CONSIDERATIONS TECHNIQUES DES LIGAMENTOPLASTIES ITERATIVES DU LCA SOUS ARTHROSCOPIE .
-Le temps de reconstruction osseuse-
L. BUISSON*, P. CHAMBAT **, Ph NEYRET***
* Centre Hospitalier Lyon-Sud - Pierre-Bénite 69495 / ** Clinique Emilie de Vialar - Lyon 69003 / *** Centre Livet - Hôpital de la Croix Rousse - Caluire 69300
I - INTRODUCTION
Nous envisagerons successivement différentes phases du temps de reconstruction : la plastie de l'échancrure, la greffe osseuse : ses indications et quelques techniques proposées ; l'utilisation de nouveaux tunnels selon divers cas de figures puis une discussion sur le choix de la technique en un ou deux temps.

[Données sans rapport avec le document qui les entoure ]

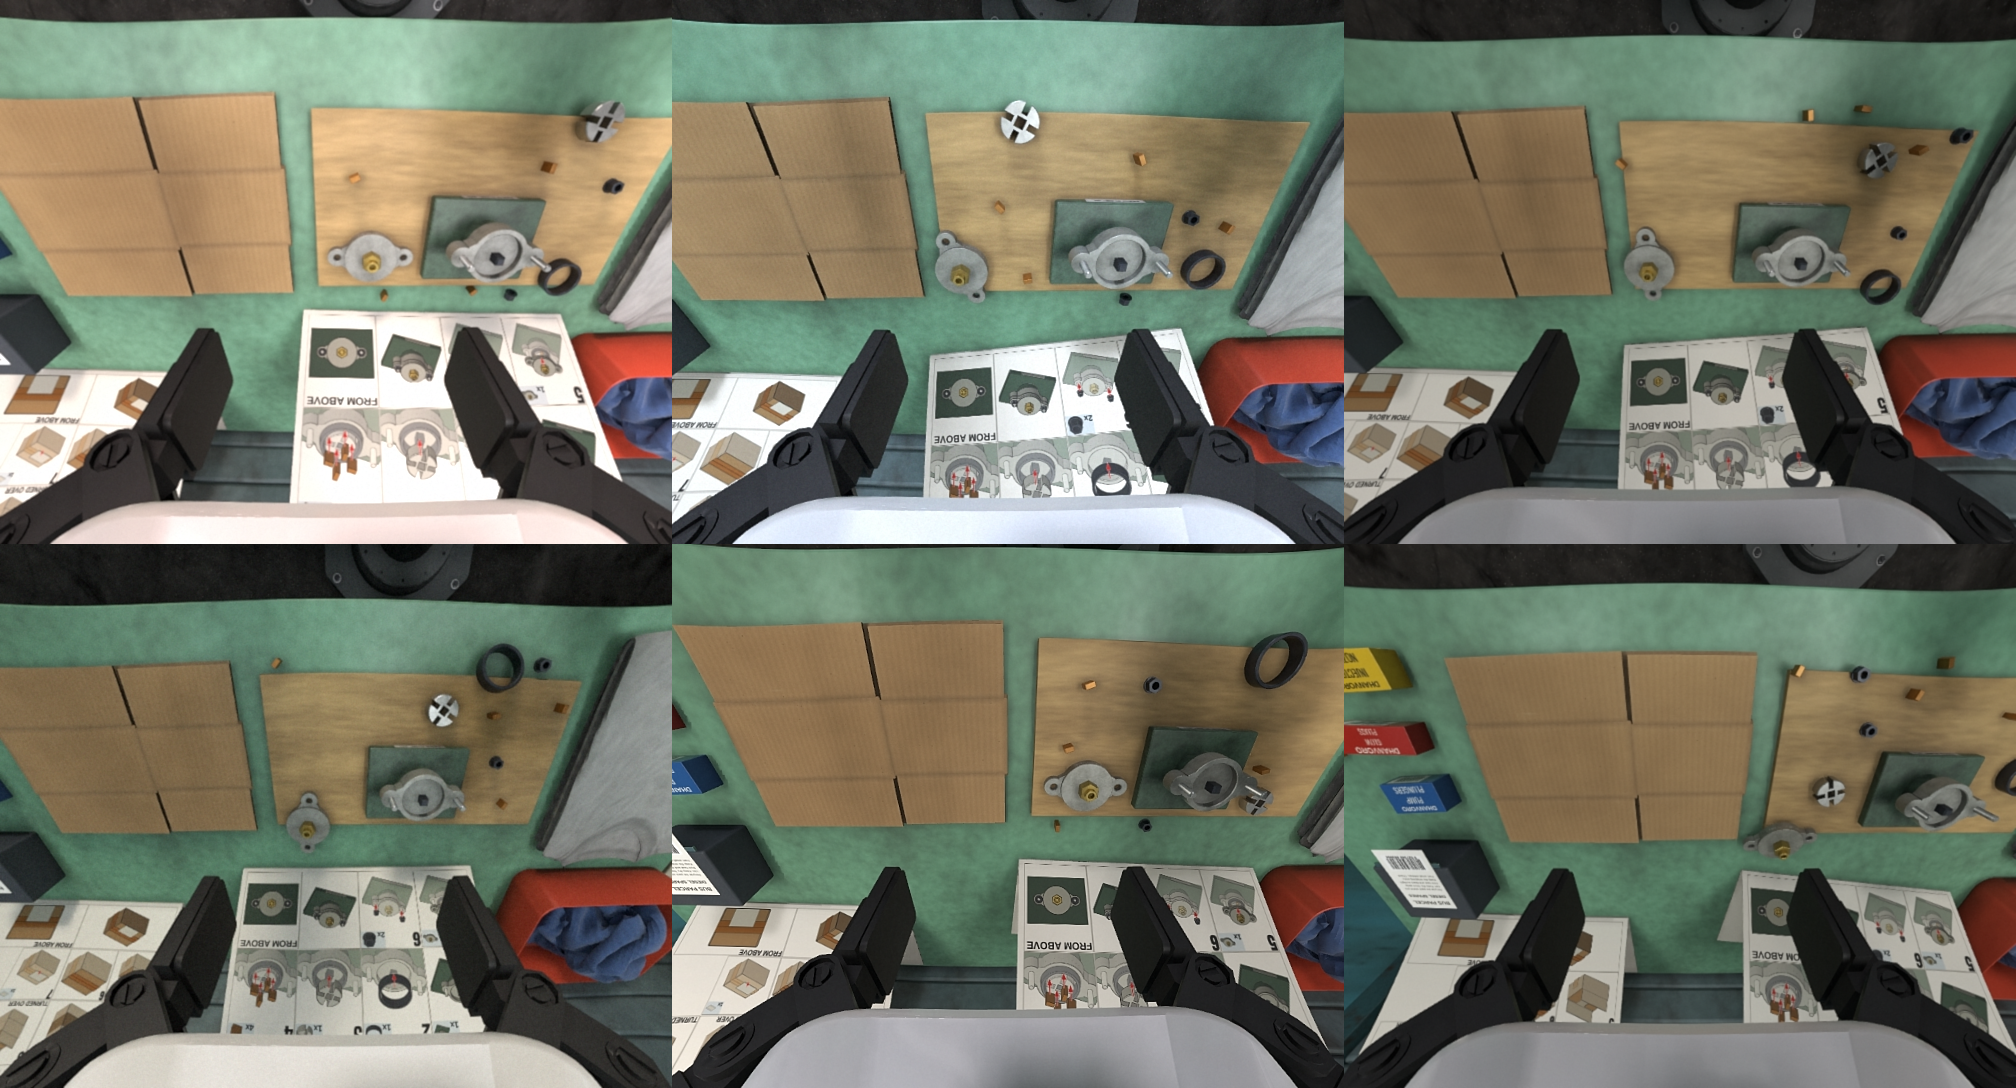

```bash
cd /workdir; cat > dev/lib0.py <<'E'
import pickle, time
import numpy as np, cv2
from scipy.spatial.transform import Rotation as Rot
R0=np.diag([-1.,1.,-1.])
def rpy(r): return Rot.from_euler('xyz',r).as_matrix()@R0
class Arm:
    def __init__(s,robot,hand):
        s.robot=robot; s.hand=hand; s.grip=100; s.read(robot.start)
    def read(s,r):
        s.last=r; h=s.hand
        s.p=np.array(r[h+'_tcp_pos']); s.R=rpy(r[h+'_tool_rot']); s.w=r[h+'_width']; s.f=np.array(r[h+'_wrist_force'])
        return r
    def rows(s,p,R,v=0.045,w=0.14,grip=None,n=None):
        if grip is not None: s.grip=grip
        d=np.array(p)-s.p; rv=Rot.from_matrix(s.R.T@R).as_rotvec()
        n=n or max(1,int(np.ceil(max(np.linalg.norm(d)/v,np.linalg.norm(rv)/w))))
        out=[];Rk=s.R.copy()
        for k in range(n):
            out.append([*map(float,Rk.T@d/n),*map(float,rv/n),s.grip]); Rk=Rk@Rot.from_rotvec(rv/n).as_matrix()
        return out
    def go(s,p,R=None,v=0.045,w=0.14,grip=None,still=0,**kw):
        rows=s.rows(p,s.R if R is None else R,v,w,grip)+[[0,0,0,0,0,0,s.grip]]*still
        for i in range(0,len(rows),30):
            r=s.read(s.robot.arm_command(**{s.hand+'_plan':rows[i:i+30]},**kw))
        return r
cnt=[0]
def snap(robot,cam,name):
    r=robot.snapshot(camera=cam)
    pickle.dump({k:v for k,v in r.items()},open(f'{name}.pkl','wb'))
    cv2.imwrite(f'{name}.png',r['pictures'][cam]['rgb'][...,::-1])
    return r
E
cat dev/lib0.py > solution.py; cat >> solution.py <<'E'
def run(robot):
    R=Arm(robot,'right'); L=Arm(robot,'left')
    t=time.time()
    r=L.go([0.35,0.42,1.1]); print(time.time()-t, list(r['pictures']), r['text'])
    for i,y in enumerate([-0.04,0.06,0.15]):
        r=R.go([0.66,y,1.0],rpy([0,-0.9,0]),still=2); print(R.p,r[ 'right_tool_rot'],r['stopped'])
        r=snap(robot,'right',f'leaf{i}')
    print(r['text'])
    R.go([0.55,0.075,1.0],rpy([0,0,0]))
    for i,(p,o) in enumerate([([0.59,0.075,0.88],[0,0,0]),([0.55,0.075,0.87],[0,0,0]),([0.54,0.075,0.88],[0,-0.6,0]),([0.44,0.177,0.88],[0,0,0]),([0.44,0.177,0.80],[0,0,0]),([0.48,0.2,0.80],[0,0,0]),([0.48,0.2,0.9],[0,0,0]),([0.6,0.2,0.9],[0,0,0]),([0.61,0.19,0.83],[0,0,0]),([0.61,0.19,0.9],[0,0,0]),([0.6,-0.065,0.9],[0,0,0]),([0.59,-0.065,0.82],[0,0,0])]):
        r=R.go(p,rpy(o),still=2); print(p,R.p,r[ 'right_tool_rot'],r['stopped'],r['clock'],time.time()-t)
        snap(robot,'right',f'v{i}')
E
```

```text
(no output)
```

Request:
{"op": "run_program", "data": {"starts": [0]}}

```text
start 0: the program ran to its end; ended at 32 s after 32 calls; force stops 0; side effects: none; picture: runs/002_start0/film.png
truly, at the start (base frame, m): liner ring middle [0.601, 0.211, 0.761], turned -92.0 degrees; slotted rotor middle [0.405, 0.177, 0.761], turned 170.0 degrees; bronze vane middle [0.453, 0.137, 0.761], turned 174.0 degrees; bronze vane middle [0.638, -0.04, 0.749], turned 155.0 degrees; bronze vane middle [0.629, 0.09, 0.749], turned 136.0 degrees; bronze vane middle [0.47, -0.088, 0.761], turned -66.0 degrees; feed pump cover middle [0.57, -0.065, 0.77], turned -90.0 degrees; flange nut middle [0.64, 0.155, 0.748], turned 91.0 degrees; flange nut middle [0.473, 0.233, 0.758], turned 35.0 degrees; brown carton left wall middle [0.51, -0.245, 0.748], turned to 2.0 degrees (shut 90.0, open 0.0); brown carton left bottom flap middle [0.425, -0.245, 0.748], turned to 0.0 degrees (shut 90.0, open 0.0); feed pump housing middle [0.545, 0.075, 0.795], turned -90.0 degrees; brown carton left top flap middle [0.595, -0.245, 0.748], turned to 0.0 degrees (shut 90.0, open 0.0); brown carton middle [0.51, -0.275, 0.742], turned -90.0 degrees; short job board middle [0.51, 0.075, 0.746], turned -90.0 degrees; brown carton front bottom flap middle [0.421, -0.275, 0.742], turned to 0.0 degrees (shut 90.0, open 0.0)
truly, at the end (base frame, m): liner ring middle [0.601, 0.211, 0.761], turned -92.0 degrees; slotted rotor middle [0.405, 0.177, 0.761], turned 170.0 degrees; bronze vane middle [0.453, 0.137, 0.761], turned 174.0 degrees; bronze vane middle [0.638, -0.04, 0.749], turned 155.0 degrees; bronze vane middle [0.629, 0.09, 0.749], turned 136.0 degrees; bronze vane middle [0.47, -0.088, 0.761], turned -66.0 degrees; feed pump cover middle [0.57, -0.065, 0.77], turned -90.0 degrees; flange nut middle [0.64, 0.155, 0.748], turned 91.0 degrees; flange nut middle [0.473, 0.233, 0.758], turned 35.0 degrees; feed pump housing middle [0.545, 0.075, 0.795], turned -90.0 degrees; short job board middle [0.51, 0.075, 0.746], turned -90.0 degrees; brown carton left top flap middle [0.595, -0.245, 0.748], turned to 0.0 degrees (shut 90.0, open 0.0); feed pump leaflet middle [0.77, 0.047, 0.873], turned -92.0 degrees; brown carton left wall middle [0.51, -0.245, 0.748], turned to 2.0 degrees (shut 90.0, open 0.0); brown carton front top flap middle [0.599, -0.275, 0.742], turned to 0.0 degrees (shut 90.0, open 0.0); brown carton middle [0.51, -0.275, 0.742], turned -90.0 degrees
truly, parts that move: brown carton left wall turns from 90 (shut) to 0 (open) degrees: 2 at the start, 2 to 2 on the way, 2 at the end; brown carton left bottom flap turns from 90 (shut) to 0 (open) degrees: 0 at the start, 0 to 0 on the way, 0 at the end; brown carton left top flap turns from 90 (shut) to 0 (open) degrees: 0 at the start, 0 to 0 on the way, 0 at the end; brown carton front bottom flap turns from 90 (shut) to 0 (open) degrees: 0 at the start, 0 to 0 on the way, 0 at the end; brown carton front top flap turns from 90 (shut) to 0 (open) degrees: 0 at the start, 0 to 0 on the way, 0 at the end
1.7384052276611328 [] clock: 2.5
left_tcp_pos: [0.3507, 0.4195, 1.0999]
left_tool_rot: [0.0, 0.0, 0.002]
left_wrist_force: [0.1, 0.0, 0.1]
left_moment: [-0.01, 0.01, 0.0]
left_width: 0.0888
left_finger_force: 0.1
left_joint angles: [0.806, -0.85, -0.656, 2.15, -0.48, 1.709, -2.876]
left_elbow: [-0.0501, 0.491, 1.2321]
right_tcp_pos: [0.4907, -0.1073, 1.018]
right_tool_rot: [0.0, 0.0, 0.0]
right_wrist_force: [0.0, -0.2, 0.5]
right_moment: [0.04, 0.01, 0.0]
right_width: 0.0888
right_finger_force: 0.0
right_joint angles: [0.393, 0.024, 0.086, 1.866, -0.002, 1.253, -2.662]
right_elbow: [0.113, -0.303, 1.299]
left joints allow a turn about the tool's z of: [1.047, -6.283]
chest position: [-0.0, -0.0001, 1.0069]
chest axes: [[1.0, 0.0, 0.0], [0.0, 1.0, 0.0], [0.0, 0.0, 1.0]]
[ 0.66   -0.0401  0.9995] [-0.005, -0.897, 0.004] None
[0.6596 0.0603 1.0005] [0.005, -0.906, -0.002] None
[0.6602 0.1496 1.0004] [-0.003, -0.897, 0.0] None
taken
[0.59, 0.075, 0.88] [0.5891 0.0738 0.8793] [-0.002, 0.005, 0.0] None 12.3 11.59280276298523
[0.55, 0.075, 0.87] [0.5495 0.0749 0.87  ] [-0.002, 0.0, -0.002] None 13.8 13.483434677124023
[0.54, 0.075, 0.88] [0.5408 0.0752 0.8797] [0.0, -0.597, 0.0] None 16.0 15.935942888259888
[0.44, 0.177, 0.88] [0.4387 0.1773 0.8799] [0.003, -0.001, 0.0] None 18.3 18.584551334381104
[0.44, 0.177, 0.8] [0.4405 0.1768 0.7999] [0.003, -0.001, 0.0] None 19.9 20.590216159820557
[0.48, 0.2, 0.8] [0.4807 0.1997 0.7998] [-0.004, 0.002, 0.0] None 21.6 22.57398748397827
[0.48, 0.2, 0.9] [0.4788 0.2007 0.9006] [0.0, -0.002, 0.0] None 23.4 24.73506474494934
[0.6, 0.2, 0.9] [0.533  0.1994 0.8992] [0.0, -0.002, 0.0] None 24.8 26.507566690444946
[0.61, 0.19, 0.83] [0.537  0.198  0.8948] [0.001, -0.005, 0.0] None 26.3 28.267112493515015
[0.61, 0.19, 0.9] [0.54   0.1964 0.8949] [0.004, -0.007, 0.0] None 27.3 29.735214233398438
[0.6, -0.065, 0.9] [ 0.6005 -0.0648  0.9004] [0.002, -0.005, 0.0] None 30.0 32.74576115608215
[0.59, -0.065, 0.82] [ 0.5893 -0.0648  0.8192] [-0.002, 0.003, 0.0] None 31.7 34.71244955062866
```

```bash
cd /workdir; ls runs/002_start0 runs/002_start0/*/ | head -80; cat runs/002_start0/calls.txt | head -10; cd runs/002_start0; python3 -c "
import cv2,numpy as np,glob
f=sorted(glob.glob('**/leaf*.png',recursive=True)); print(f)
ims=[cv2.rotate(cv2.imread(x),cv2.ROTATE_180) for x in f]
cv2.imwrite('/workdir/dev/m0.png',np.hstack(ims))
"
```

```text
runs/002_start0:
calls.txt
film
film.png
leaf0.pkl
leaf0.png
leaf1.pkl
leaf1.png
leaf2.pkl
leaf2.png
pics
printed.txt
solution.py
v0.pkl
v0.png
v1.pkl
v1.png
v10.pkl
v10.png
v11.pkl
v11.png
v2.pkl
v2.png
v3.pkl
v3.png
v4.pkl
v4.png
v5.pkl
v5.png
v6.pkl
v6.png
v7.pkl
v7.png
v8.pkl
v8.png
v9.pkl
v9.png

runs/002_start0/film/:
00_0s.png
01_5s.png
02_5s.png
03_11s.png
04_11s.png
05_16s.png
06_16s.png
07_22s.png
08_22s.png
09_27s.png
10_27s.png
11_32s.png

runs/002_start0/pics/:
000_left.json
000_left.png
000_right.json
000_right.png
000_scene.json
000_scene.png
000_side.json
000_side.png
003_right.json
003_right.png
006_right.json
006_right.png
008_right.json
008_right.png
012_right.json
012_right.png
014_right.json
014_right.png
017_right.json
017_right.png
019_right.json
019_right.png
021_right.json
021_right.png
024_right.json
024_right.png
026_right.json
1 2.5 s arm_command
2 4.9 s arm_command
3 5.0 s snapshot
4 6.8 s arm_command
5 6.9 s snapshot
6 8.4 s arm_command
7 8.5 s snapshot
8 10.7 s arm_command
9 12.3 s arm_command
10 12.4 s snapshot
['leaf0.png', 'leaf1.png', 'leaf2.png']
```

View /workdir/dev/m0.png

II - LE TEMPS DE RECONSTRUCTION : PLASTIE DE L'ECHANCRURE.
L'intervention doit commencer par le nettoyage de l'échancrure à visée exploratrice puis par l'ablation du transplant ou du moignon restant et par la réalisation d'une plastie de l'échancrure.
Après avoir vérifié l'absence d'adhérences dans le cul de sac sous quadricipital et dans les joues condyliennes, on procède à l'ablation des adhérences de l'échancrure, au nettoyage de la surface pré-spinale et de la face axiale du condyle externe.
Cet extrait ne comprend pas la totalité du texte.